Activity & Safety Study of Lenalidomide & Rituximab as Non-chemotherapy Based Therapy on Chronic Lymphocytic Leukemia
Status:
Completed
Trial end date:
2013-09-01
Target enrollment:
Participant gender:
Summary
The rationale for combining lenalidomide with rituximab derives from preclinical observations
suggesting that lenalidomide may enhance the ADCC (antigen-dependent cellular cytotoxicity)

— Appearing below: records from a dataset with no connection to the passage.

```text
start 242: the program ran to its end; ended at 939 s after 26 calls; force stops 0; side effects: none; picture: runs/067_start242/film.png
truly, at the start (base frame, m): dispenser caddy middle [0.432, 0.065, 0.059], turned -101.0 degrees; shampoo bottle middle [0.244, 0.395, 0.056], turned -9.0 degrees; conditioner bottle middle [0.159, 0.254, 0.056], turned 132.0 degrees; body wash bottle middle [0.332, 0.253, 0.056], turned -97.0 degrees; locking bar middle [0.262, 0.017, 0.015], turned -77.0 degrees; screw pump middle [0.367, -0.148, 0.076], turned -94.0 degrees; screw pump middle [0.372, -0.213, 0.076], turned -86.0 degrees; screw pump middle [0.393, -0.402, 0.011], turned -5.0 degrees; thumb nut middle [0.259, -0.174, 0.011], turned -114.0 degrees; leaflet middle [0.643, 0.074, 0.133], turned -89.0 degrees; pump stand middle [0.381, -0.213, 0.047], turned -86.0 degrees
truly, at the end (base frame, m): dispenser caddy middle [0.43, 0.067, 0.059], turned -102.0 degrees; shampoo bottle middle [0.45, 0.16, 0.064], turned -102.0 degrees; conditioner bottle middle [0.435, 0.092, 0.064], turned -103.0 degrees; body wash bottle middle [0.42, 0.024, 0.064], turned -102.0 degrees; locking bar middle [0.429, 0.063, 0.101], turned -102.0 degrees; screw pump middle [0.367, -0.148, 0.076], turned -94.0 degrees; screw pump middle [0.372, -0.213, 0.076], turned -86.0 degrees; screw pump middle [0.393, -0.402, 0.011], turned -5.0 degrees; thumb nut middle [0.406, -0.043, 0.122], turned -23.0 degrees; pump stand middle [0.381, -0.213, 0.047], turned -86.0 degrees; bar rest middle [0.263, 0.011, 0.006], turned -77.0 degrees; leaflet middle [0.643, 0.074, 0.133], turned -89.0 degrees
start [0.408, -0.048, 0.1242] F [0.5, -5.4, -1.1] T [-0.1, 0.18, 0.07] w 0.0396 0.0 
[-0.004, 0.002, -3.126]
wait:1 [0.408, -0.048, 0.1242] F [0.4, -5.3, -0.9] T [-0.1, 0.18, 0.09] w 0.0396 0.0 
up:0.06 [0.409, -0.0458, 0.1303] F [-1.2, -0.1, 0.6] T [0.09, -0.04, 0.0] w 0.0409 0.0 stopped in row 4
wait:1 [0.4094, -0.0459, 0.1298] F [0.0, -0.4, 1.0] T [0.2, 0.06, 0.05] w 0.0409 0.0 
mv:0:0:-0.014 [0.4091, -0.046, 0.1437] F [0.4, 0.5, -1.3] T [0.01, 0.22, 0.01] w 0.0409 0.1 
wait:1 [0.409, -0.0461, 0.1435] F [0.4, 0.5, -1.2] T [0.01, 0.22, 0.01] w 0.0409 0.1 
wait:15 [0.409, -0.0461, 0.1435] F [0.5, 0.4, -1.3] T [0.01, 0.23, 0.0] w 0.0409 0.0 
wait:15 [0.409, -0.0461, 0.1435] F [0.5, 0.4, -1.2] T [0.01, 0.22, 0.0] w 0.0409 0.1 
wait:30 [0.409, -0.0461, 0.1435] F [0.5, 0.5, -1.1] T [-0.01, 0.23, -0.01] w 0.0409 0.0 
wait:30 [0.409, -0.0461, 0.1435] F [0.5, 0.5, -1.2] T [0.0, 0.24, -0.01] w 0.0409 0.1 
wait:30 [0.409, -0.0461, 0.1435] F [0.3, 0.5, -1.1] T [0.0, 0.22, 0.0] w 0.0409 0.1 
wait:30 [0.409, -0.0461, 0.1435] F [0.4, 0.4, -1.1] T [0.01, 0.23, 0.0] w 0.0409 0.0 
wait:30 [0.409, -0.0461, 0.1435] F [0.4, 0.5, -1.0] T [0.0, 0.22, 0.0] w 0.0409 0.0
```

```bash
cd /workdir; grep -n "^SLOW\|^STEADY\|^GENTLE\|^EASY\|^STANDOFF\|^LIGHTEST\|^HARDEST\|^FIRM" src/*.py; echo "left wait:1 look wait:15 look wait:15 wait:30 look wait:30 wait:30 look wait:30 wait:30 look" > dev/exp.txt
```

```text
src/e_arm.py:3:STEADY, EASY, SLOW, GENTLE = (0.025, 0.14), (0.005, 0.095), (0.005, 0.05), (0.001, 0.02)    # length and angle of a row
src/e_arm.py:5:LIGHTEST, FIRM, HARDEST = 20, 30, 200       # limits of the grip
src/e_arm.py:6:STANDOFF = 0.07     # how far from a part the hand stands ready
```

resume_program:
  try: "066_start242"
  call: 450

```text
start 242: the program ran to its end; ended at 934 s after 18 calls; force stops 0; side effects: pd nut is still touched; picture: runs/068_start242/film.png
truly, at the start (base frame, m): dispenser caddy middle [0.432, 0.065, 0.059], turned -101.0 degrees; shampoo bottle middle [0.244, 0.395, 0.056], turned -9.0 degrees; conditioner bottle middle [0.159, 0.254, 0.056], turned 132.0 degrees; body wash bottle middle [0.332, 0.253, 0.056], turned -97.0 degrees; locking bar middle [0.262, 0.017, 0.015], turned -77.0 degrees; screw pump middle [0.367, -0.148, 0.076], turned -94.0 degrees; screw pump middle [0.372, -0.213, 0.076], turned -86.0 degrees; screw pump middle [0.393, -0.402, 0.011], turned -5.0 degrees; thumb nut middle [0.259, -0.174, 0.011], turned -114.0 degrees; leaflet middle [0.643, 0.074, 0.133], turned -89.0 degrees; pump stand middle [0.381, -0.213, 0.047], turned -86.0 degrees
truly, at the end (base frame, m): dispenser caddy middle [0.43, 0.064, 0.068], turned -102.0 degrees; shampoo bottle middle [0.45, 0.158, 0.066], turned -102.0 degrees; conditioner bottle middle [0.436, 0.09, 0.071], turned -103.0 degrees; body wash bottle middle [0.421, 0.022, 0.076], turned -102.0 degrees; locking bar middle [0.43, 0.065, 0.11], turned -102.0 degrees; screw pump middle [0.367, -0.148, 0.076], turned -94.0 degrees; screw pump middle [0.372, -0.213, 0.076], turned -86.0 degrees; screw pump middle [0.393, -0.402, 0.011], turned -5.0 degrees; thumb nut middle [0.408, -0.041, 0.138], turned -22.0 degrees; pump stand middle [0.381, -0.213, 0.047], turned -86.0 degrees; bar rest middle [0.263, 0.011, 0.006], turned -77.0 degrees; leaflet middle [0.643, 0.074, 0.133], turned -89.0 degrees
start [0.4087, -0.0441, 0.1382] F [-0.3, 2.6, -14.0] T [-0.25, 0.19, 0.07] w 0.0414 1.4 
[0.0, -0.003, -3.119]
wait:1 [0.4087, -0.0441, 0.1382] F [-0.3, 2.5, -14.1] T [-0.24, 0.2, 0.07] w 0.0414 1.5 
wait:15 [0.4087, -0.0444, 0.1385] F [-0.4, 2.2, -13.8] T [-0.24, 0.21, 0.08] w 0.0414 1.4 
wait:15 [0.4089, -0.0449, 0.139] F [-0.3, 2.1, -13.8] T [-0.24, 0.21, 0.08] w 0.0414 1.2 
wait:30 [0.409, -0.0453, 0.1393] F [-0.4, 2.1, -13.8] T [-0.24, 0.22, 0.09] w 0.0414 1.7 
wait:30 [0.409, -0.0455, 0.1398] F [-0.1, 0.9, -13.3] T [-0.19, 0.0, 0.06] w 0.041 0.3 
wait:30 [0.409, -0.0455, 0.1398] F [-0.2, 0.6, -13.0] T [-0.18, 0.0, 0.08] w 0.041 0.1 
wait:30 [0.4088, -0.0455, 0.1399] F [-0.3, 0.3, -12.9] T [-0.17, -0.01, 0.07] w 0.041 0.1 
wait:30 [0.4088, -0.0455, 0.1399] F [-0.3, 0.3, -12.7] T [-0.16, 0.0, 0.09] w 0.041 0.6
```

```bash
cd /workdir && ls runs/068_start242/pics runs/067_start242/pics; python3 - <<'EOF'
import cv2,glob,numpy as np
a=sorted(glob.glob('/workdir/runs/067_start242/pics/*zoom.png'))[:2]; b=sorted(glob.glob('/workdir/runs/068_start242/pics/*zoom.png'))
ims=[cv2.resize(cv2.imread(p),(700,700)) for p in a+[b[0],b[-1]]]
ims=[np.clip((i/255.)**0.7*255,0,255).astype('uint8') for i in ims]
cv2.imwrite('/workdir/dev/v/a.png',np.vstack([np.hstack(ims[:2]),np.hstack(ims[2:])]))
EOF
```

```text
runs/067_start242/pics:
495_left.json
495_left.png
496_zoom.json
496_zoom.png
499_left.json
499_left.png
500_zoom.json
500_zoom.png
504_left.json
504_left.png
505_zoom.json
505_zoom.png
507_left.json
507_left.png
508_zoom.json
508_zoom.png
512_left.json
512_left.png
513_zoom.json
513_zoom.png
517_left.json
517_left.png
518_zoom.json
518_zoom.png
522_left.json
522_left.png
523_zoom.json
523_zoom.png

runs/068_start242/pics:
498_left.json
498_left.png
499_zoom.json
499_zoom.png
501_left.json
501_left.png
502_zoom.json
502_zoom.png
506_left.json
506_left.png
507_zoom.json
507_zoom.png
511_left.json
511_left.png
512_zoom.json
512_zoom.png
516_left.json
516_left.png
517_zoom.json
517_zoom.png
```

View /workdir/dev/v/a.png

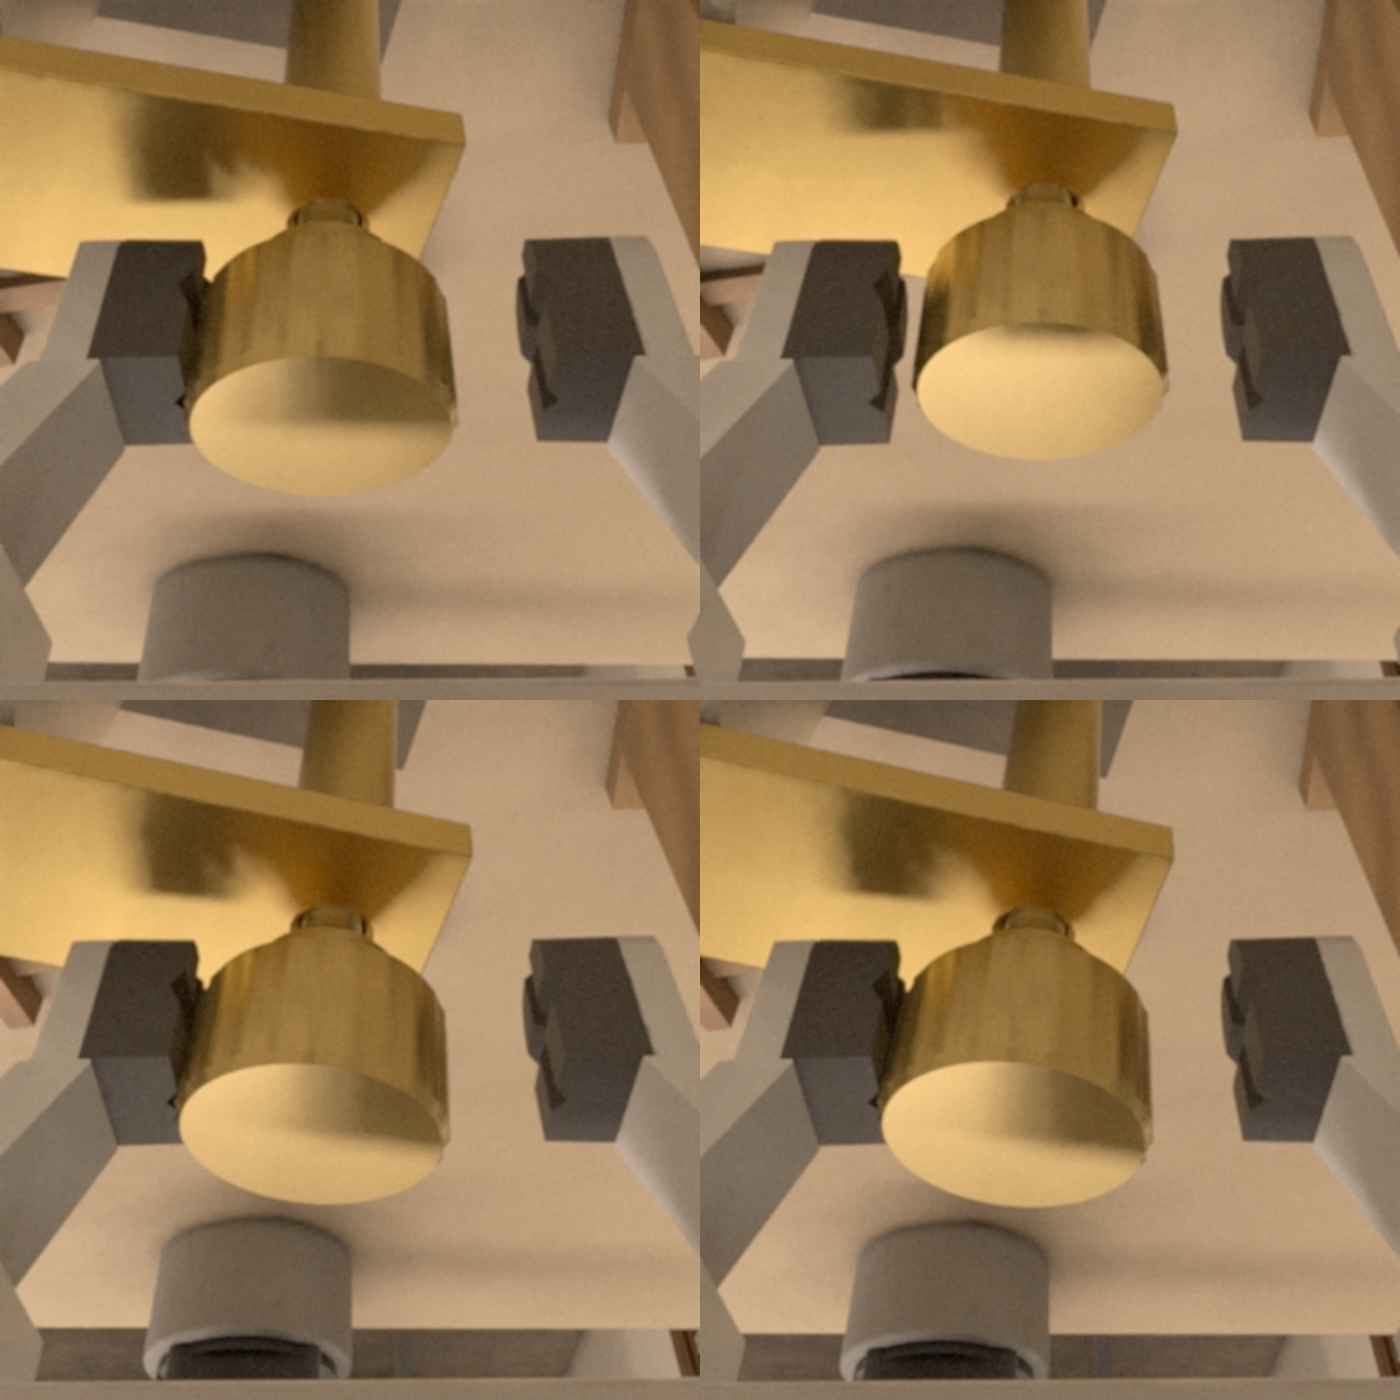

triggered by monoclonal antibodies such as rituximab. Lenalidomide augments NK cytotoxicity
by increasing CD56dimCD3 subset, in addition to inducing IL-2 in T cells. These results
provide the cellular and molecular basis for the use of lenalidomide as an adjuvant in
immunotherapeutic strategies of monoclonal antibodies (mAb)-based therapies. The combination
lenalidomide-rituximab was tested in lymphoma cell lines but not specifically on CLL cell
lines. However the observed synergism was attributed to NK cells expansion, thus lending
support to the notion that this synergism may operate in other B-cell lymphoproliferative
malignancies.
The objective was to develop a non-cytotoxic and effective treatment for CLL that would
fulfill an unmet medical need, as a significant proportion of CLL patients are elderly and
frail. These patients experience an excess in chemotherapy induced toxicity, often preventing
the completion of the planned treatment.